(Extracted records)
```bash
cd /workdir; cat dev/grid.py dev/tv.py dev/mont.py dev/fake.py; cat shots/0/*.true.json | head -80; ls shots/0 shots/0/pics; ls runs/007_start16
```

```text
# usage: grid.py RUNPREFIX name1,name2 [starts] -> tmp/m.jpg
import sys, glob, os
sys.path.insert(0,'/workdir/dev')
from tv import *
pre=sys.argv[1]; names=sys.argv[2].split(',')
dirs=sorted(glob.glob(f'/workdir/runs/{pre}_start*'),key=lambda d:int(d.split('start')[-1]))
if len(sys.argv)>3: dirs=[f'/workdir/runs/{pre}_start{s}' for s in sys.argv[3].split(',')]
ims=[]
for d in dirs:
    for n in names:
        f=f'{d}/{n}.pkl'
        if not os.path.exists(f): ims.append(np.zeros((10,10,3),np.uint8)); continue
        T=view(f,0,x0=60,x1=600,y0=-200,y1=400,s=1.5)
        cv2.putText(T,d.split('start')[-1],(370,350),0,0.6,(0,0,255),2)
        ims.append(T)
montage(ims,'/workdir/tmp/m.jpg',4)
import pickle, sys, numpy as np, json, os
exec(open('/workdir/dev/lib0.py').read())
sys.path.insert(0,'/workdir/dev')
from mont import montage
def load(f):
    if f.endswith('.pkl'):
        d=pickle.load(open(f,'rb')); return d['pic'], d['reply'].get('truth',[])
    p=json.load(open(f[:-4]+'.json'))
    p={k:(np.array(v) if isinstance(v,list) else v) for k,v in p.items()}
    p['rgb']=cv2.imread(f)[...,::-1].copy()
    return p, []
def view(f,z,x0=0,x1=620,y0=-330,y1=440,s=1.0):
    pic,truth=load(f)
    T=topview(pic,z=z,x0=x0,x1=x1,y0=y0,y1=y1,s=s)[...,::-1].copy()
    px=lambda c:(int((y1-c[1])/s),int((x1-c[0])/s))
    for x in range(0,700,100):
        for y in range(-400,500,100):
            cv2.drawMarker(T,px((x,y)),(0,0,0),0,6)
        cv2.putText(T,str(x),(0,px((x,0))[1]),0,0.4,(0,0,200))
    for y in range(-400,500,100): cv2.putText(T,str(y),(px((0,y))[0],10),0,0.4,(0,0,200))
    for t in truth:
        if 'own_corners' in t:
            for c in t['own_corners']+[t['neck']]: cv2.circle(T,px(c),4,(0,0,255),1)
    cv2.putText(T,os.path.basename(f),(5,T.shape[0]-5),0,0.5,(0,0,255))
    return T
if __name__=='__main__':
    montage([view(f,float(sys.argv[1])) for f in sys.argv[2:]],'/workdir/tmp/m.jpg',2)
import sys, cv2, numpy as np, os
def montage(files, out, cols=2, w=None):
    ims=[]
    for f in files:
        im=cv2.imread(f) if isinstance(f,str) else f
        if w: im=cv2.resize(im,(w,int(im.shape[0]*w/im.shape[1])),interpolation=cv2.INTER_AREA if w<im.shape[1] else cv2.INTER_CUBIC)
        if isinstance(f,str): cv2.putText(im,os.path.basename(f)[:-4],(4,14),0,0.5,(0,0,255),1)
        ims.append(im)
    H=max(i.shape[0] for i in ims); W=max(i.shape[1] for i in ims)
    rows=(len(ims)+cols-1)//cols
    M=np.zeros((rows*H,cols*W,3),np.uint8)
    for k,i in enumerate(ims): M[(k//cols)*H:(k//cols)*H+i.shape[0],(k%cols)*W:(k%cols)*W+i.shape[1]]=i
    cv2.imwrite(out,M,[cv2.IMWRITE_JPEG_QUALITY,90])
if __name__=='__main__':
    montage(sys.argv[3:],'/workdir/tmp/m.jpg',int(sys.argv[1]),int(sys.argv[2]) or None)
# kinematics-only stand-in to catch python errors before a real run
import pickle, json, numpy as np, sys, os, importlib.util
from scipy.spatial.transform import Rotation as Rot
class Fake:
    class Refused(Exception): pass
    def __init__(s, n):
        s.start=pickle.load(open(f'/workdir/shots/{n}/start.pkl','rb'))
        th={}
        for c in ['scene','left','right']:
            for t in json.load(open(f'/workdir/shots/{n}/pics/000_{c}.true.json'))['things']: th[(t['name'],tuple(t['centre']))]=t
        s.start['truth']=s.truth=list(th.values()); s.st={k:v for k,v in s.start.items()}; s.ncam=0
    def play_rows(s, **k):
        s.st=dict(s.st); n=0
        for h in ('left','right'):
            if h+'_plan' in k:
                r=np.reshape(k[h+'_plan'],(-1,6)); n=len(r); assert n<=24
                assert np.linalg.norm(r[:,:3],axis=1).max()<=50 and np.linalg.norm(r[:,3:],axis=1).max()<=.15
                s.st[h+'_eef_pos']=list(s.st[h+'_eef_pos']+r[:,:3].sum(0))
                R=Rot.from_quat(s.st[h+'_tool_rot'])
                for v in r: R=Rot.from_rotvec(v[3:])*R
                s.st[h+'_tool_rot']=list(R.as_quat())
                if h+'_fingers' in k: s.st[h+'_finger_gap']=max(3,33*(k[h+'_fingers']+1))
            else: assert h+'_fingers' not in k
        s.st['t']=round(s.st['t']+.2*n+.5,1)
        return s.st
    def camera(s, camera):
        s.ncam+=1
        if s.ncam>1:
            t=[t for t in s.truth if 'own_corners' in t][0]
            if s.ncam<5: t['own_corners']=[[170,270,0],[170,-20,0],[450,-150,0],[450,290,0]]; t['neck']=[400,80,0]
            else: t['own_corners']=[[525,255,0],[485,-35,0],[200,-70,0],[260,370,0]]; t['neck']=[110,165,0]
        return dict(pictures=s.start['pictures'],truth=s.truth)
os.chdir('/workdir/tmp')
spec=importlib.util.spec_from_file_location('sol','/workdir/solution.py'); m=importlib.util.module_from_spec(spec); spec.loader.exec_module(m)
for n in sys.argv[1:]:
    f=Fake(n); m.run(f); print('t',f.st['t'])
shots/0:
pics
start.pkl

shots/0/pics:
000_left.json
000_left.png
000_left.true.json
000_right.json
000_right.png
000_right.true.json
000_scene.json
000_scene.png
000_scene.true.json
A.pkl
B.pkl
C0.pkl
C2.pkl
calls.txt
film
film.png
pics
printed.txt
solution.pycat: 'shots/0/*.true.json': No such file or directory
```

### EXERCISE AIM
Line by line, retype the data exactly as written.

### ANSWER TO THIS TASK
```bash
cd /workdir; cat dev/grid.py dev/tv.py dev/mont.py dev/fake.py; cat shots/0/*.true.json | head -80; ls shots/0 shots/0/pics; ls runs/007_start16
```

```text
# usage: grid.py RUNPREFIX name1,name2 [starts] -> tmp/m.jpg
import sys, glob, os
sys.path.insert(0,'/workdir/dev')
from tv import *
pre=sys.argv[1]; names=sys.argv[2].split(',')
dirs=sorted(glob.glob(f'/workdir/runs/{pre}_start*'),key=lambda d:int(d.split('start')[-1]))
if len(sys.argv)>3: dirs=[f'/workdir/runs/{pre}_start{s}' for s in sys.argv[3].split(',')]
ims=[]
for d in dirs:
    for n in names:
        f=f'{d}/{n}.pkl'
        if not os.path.exists(f): ims.append(np.zeros((10,10,3),np.uint8)); continue
        T=view(f,0,x0=60,x1=600,y0=-200,y1=400,s=1.5)
        cv2.putText(T,d.split('start')[-1],(370,350),0,0.6,(0,0,255),2)
        ims.append(T)
montage(ims,'/workdir/tmp/m.jpg',4)
import pickle, sys, numpy as np, json, os
exec(open('/workdir/dev/lib0.py').read())
sys.path.insert(0,'/workdir/dev')
from mont import montage
def load(f):
    if f.endswith('.pkl'):
        d=pickle.load(open(f,'rb')); return d['pic'], d['reply'].get('truth',[])
    p=json.load(open(f[:-4]+'.json'))
    p={k:(np.array(v) if isinstance(v,list) else v) for k,v in p.items()}
    p['rgb']=cv2.imread(f)[...,::-1].copy()
    return p, []
def view(f,z,x0=0,x1=620,y0=-330,y1=440,s=1.0):
    pic,truth=load(f)
    T=topview(pic,z=z,x0=x0,x1=x1,y0=y0,y1=y1,s=s)[...,::-1].copy()
    px=lambda c:(int((y1-c[1])/s),int((x1-c[0])/s))
    for x in range(0,700,100):
        for y in range(-400,500,100):
            cv2.drawMarker(T,px((x,y)),(0,0,0),0,6)
        cv2.putText(T,str(x),(0,px((x,0))[1]),0,0.4,(0,0,200))
    for y in range(-400,500,100): cv2.putText(T,str(y),(px((0,y))[0],10),0,0.4,(0,0,200))
    for t in truth:
        if 'own_corners' in t:
            for c in t['own_corners']+[t['neck']]: cv2.circle(T,px(c),4,(0,0,255),1)
    cv2.putText(T,os.path.basename(f),(5,T.shape[0]-5),0,0.5,(0,0,255))
    return T
if __name__=='__main__':
    montage([view(f,float(sys.argv[1])) for f in sys.argv[2:]],'/workdir/tmp/m.jpg',2)
import sys, cv2, numpy as np, os
def montage(files, out, cols=2, w=None):
    ims=[]
    for f in files:
        im=cv2.imread(f) if isinstance(f,str) else f
        if w: im=cv2.resize(im,(w,int(im.shape[0]*w/im.shape[1])),interpolation=cv2.INTER_AREA if w<im.shape[1] else cv2.INTER_CUBIC)
        if isinstance(f,str): cv2.putText(im,os.path.basename(f)[:-4],(4,14),0,0.5,(0,0,255),1)
        ims.append(im)
    H=max(i.shape[0] for i in ims); W=max(i.shape[1] for i in ims)
    rows=(len(ims)+cols-1)//cols
    M=np.zeros((rows*H,cols*W,3),np.uint8)
    for k,i in enumerate(ims): M[(k//cols)*H:(k//cols)*H+i.shape[0],(k%cols)*W:(k%cols)*W+i.shape[1]]=i
    cv2.imwrite(out,M,[cv2.IMWRITE_JPEG_QUALITY,90])
if __name__=='__main__':
    montage(sys.argv[3:],'/workdir/tmp/m.jpg',int(sys.argv[1]),int(sys.argv[2]) or None)
# kinematics-only stand-in to catch python errors before a real run
import pickle, json, numpy as np, sys, os, importlib.util
from scipy.spatial.transform import Rotation as Rot
class Fake:
    class Refused(Exception): pass
    def __init__(s, n):
        s.start=pickle.load(open(f'/workdir/shots/{n}/start.pkl','rb'))
        th={}
        for c in ['scene','left','right']:
            for t in json.load(open(f'/workdir/shots/{n}/pics/000_{c}.true.json'))['things']: th[(t['name'],tuple(t['centre']))]=t
        s.start['truth']=s.truth=list(th.values()); s.st={k:v for k,v in s.start.items()}; s.ncam=0
    def play_rows(s, **k):
        s.st=dict(s.st); n=0
        for h in ('left','right'):
            if h+'_plan' in k:
                r=np.reshape(k[h+'_plan'],(-1,6)); n=len(r); assert n<=24
                assert np.linalg.norm(r[:,:3],axis=1).max()<=50 and np.linalg.norm(r[:,3:],axis=1).max()<=.15
                s.st[h+'_eef_pos']=list(s.st[h+'_eef_pos']+r[:,:3].sum(0))
                R=Rot.from_quat(s.st[h+'_tool_rot'])
                for v in r: R=Rot.from_rotvec(v[3:])*R
                s.st[h+'_tool_rot']=list(R.as_quat())
                if h+'_fingers' in k: s.st[h+'_finger_gap']=max(3,33*(k[h+'_fingers']+1))
            else: assert h+'_fingers' not in k
        s.st['t']=round(s.st['t']+.2*n+.5,1)
        return s.st
    def camera(s, camera):
        s.ncam+=1
        if s.ncam>1:
            t=[t for t in s.truth if 'own_corners' in t][0]
            if s.ncam<5: t['own_corners']=[[170,270,0],[170,-20,0],[450,-150,0],[450,290,0]]; t['neck']=[400,80,0]
            else: t['own_corners']=[[525,255,0],[485,-35,0],[200,-70,0],[260,370,0]]; t['neck']=[110,165,0]
        return dict(pictures=s.start['pictures'],truth=s.truth)
os.chdir('/workdir/tmp')
spec=importlib.util.spec_from_file_location('sol','/workdir/solution.py'); m=importlib.util.module_from_spec(spec); spec.loader.exec_module(m)
for n in sys.argv[1:]:
    f=Fake(n); m.run(f); print('t',f.st['t'])
shots/0:
pics
start.pkl

shots/0/pics:
000_left.json
000_left.png
000_left.true.json
000_right.json
000_right.png
000_right.true.json
000_scene.json
000_scene.png
000_scene.true.json
A.pkl
B.pkl
C0.pkl
C2.pkl
calls.txt
film
film.png
pics
printed.txt
solution.pycat: 'shots/0/*.true.json': No such file or directory
```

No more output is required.